Why Winter Changes Everything

Microgreens are grown indoors year-round, which lures growers into thinking the season doesn't matter. It does — especially once you've experienced your first winter stall.

The challenges multiply: ambient room temperature drops into ranges that slow germination, central heating systems drop relative humidity to 20–30% (desert-level dryness), natural light shortens and weakens, and cold window sills can chill tray bottoms below optimal root temperature. None of these individually collapse a grow, but together they push yields down, extend timelines, and make mold cycles less predictable.

The good news: microgreens are among the easiest crops to grow indoors regardless of season, and a few targeted adjustments produce consistent results even in January.

Temperature: The Core Variable

The optimal germination temperature for most microgreens is 20–24°C (68–75°F). Below 18°C, germination slows significantly. Below 15°C, some varieties stall or fail entirely.

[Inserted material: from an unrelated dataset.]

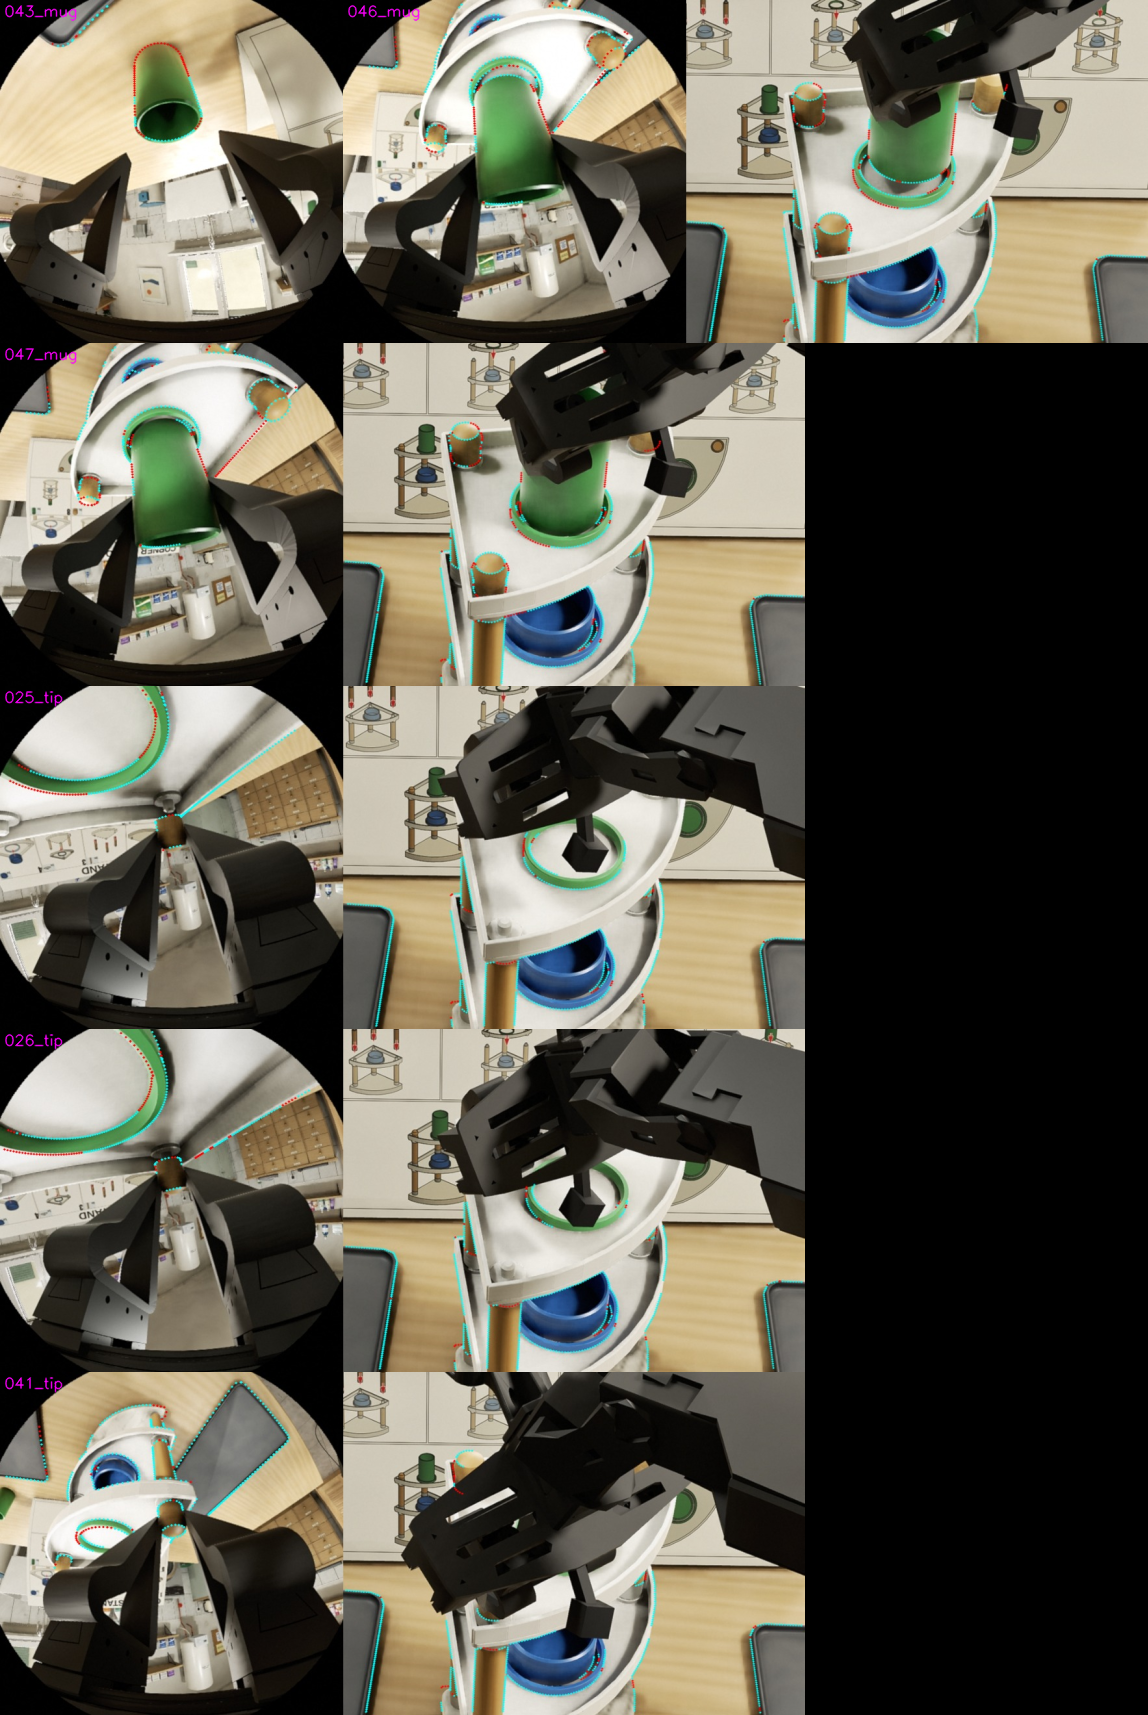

What Actually Drops in Winter

The ambient room temperature your thermostat reads doesn't tell the whole story. What matters for your microgreens is the temperature at tray level — specifically the medium surface and the zone just above it.

Cold spots to watch:

  • Window sills — Glass conducts cold, and sills sitting directly over or under windows can drop 3–5°C below room temperature
  • Floor-level shelving — Cold air sinks and pools near floors in poorly insulated homes
  • Concrete surfaces — Basements or garages with concrete floors stay cold regardless of air temperature

Practical Fixes

  1. Move trays away from cold windows — Use grow lights instead of relying on natural light from cold glass
  2. Elevate trays off cold surfaces — A wooden board or shelf insert between the tray and a cold surface makes a measurable difference
  3. Use a seedling heat mat — The most effective single upgrade for winter germination. These mats maintain the medium at 21–27°C regardless of ambient temperature. Choose a mat with a thermostat for precise control.
  4. Cluster your trays — Multiple trays close together retain more heat than isolated trays

Temperature by Phase

PhaseOptimal RangeWinter Adjustment
Germination (blackout)20–24°CUse heat mat
Light phase18–22°CMove to warmest room area
Near-harvest16–20°CNormal — slight coolness extends shelf life

Humidity: The Hidden Winter Enemy

Central heating is the enemy of microgreen growers in cold climates. Forced air heating systems routinely push indoor relative humidity below 30%. For microgreens, this creates two simultaneous problems:

  1. Accelerated drying — The growing medium loses moisture faster, demanding more frequent watering and increasing the risk of a moisture miscalculation
  2. Leaf stress — Cotyledons and early true leaves curl, yellow at the edges, or develop a leathery texture in very dry air

Target range: 50–70% relative humidity for the growing area.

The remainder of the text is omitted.